Ren Bin, Zhou Qinyu
Shanghai Key Laboratory of Intelligent Manufacturing and Robotics, School of Mechatronic Engineering and Automation, Shanghai University, Shanghai 200444, China.
Diagnostics (Basel). 2023 Apr 12;13(8):1403. doi: 10.3390/diagnostics13081403.

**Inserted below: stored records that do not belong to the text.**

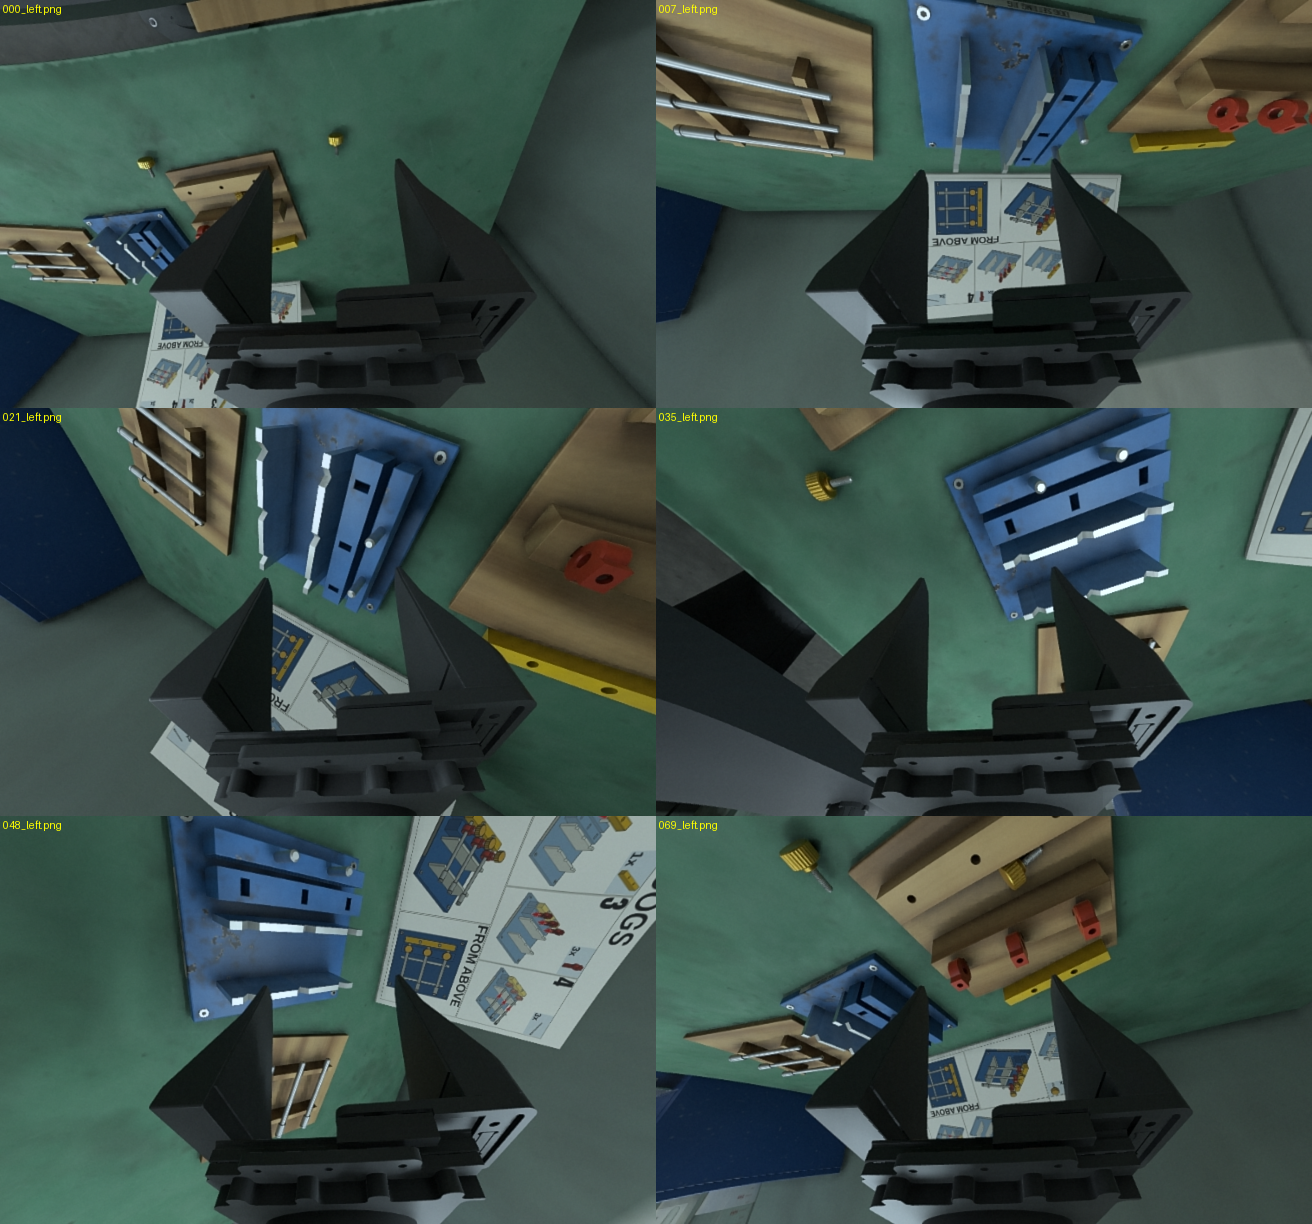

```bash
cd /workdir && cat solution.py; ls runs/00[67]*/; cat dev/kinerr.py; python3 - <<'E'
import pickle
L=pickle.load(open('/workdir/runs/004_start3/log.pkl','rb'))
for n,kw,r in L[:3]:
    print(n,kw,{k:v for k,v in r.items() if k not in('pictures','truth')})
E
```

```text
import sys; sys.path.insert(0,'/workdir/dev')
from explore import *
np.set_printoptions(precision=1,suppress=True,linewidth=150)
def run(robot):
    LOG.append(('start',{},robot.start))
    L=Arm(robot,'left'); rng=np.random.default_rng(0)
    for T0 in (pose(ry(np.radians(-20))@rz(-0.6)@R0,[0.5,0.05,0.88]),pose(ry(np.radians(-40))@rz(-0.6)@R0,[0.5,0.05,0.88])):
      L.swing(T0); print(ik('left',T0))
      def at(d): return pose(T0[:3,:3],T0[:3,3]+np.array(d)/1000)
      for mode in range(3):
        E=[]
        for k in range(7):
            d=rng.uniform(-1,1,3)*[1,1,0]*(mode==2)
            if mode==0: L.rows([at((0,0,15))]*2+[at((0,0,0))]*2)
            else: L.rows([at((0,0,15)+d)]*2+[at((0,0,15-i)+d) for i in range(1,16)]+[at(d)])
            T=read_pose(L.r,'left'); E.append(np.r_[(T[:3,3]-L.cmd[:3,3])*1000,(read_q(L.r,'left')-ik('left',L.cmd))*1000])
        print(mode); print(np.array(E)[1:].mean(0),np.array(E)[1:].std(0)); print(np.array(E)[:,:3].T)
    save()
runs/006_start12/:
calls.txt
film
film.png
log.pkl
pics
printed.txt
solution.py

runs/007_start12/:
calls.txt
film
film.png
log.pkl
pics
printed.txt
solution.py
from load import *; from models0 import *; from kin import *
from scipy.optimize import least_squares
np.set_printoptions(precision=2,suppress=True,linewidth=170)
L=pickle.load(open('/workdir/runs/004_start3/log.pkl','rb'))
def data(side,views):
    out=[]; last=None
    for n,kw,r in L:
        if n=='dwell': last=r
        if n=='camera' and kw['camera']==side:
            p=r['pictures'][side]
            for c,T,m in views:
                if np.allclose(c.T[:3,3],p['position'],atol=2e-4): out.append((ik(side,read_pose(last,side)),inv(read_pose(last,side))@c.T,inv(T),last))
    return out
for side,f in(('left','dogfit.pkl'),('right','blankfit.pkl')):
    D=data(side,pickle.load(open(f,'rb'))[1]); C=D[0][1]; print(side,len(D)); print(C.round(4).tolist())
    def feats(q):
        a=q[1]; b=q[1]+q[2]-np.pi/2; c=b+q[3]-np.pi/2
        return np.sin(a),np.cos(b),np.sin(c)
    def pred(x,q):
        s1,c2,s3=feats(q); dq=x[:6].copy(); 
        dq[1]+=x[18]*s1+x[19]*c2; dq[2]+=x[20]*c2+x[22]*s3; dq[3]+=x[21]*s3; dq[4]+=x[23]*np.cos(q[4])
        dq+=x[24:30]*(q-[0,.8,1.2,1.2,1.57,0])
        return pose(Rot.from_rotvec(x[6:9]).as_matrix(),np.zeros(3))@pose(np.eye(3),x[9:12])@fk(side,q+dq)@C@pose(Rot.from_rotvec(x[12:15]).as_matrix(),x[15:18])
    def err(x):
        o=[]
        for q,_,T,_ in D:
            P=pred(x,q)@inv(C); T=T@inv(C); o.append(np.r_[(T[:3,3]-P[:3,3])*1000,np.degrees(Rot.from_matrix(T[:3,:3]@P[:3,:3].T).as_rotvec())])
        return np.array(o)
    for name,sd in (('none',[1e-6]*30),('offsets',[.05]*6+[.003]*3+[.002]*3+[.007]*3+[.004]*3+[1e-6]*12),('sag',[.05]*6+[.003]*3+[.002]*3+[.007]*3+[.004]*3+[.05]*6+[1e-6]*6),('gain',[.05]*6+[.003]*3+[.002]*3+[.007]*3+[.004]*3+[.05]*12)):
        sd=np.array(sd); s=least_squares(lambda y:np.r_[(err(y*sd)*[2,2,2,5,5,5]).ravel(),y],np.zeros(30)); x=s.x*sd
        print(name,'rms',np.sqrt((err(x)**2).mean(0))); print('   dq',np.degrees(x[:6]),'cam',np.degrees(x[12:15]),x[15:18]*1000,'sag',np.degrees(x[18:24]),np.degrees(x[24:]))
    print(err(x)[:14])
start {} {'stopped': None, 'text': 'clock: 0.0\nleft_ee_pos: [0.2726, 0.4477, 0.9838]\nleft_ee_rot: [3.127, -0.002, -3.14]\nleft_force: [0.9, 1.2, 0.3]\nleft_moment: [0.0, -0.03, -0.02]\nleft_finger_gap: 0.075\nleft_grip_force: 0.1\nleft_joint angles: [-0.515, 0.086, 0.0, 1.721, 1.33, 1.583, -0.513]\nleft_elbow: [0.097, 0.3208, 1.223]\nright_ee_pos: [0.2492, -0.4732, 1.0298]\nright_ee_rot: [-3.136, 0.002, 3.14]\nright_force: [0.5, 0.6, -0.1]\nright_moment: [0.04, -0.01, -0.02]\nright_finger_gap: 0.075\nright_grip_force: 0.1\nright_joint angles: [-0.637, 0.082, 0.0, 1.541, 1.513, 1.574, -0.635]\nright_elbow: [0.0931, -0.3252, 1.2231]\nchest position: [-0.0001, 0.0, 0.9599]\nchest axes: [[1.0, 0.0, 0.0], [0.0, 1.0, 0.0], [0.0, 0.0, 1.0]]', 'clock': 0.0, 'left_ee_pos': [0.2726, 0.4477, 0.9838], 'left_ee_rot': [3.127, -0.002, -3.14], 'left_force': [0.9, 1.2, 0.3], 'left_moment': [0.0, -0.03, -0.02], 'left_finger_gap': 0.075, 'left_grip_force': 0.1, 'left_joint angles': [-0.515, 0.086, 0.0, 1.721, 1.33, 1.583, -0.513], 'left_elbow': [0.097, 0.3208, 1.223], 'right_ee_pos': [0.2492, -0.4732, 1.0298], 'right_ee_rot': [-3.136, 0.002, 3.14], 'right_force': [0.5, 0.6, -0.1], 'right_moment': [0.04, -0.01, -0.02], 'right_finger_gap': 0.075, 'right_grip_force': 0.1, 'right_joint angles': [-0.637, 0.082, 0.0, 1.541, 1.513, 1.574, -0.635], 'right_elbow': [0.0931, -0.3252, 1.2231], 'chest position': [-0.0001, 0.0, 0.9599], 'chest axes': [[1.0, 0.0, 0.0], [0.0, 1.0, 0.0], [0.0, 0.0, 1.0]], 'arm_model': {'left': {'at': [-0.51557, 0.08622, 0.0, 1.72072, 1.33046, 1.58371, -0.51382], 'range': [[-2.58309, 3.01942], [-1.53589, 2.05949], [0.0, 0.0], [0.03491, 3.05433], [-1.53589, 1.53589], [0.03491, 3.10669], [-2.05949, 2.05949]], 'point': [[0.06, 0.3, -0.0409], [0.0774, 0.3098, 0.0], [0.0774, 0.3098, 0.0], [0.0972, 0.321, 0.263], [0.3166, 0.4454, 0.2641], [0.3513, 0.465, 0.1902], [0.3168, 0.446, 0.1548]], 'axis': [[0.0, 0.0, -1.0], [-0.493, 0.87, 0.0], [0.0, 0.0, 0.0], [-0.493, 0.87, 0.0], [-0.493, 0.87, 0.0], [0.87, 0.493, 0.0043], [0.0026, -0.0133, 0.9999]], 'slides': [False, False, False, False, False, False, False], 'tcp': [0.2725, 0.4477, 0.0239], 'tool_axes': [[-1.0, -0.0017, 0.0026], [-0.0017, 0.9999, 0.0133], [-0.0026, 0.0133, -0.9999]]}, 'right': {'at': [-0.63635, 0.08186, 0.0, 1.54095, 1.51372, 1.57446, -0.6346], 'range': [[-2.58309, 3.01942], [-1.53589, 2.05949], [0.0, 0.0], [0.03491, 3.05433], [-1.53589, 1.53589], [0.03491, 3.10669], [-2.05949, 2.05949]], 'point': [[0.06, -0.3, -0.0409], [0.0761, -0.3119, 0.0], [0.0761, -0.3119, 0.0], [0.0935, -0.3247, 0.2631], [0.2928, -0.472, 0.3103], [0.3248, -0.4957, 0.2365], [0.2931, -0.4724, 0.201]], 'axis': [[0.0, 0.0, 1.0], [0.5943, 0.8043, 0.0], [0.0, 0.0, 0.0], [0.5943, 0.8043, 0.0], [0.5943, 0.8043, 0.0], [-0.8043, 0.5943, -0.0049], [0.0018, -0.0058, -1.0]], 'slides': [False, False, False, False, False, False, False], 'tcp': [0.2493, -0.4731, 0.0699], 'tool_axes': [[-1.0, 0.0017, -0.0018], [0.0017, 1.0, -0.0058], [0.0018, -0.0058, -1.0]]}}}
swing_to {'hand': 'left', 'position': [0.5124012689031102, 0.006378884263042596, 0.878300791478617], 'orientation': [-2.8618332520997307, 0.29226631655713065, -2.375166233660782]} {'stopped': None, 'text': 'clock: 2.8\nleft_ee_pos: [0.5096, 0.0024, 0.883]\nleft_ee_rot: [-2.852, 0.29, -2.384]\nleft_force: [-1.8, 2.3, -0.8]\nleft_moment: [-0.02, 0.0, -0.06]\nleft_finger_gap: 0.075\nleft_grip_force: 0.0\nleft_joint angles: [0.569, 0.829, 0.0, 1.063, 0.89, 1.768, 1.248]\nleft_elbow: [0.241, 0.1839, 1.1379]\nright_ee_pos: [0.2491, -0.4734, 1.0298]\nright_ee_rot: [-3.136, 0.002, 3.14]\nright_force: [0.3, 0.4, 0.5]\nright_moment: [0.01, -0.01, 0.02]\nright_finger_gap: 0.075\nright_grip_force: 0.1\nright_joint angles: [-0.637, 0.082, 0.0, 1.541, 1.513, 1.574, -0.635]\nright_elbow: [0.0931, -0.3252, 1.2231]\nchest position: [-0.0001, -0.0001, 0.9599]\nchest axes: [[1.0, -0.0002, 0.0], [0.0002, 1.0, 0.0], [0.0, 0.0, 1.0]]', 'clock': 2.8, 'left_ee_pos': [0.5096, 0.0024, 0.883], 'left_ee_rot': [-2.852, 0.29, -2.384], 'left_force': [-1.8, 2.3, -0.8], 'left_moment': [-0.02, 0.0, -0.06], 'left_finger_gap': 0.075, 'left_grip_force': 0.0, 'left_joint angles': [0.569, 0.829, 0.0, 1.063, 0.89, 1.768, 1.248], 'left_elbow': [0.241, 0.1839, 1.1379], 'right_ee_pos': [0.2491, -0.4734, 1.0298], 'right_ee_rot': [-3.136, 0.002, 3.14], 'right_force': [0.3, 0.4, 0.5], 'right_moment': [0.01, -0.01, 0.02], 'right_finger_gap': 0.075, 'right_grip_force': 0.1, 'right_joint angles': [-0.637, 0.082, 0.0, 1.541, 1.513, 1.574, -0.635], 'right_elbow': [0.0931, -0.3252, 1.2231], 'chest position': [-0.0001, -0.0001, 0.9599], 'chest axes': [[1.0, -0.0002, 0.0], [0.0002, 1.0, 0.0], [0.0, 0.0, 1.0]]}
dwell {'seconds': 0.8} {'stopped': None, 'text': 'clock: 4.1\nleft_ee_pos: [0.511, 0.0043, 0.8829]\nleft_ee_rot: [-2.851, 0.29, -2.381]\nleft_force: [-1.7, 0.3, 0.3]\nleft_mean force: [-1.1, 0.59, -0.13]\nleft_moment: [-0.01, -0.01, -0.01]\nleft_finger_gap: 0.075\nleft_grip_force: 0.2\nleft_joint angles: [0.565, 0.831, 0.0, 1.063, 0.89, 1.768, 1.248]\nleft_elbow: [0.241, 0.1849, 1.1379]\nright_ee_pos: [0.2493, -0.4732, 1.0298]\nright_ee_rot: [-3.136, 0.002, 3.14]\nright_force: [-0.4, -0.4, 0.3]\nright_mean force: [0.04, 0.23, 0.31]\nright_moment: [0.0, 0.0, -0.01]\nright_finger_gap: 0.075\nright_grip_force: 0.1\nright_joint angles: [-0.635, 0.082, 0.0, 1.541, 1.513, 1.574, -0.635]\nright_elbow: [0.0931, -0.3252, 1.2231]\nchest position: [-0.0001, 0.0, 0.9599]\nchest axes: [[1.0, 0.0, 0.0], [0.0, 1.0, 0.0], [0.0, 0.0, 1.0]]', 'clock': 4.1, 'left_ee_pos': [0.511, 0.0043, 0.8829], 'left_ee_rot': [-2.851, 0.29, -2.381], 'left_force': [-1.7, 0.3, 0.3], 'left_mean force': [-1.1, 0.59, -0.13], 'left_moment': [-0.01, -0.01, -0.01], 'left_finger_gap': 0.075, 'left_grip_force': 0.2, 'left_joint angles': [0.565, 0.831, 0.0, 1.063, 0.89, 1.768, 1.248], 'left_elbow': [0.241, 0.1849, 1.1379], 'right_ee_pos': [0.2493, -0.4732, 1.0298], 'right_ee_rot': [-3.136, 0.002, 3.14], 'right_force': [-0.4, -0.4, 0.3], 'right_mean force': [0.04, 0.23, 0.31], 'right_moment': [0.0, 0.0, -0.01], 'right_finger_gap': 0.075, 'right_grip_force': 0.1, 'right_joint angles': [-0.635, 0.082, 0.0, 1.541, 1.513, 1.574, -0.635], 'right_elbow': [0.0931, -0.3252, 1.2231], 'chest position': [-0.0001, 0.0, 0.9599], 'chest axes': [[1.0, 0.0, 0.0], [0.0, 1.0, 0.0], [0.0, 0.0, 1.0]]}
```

(1) Background: After motion sickness occurs in the ride process, this can easily cause passengers to have a poor mental state, cold sweats, nausea, and even vomiting symptoms. This study proposes to establish an association model between motion sickness level (MSL) and cerebral blood oxygen signals during a ride. (2) Methods: A riding simulation platform and the functional near-infrared spectroscopy (fNIRS) technology are utilized to monitor the cerebral blood oxygen signals of subjects in a riding simulation experiment. The subjects' scores on the Fast Motion sickness Scale (FMS) are determined every minute during the experiment as the dependent variable to manifest the change in MSL. The Bayesian ridge regression (BRR) algorithm is applied to construct an assessment model of MSL during riding. The score of the Graybiel scale is adopted to preliminarily verify the effectiveness of the MSL evaluation model. Finally, a real vehicle test is developed, and two driving modes are selected in random road conditions to carry out a control test. (3) Results: The predicted MSL in the comfortable mode is significantly less than the MSL value in the normal mode, which is in line with expectations. (4) Conclusions: Changes in cerebral blood oxygen signals have a huge correlation with MSL. The MSL evaluation model proposed in this study has a guiding significance for the early warning and prevention of motion sickness.
(1) 背景:在乘车过程中发生晕动病后,这很容易导致乘客精神状态不佳、冷汗、恶心,甚至出现呕吐症状。本研究提出建立乘车过程中晕动病水平(MSL)与脑血氧信号之间的关联模型。(2) 方法:利用乘车模拟平台和功能近红外光谱(fNIRS)技术,在乘车模拟实验中监测受试者的脑血氧信号。在实验过程中每分钟确定受试者在快速晕动病量表(FMS)上的得分作为因变量,以体现MSL的变化。应用贝叶斯岭回归(BRR)算法构建乘车过程中MSL的评估模型。采用格雷比尔量表评分对MSL评估模型的有效性进行初步验证。最后,开展实车测试,在随机路况下选择两种驾驶模式进行对照测试。(3) 结果:舒适模式下预测的MSL显著低于正常模式下的MSL值,符合预期。(4) 结论:脑血氧信号的变化与MSL有很大的相关性。本研究提出的MSL评估模型对晕动病的预警和预防具有指导意义。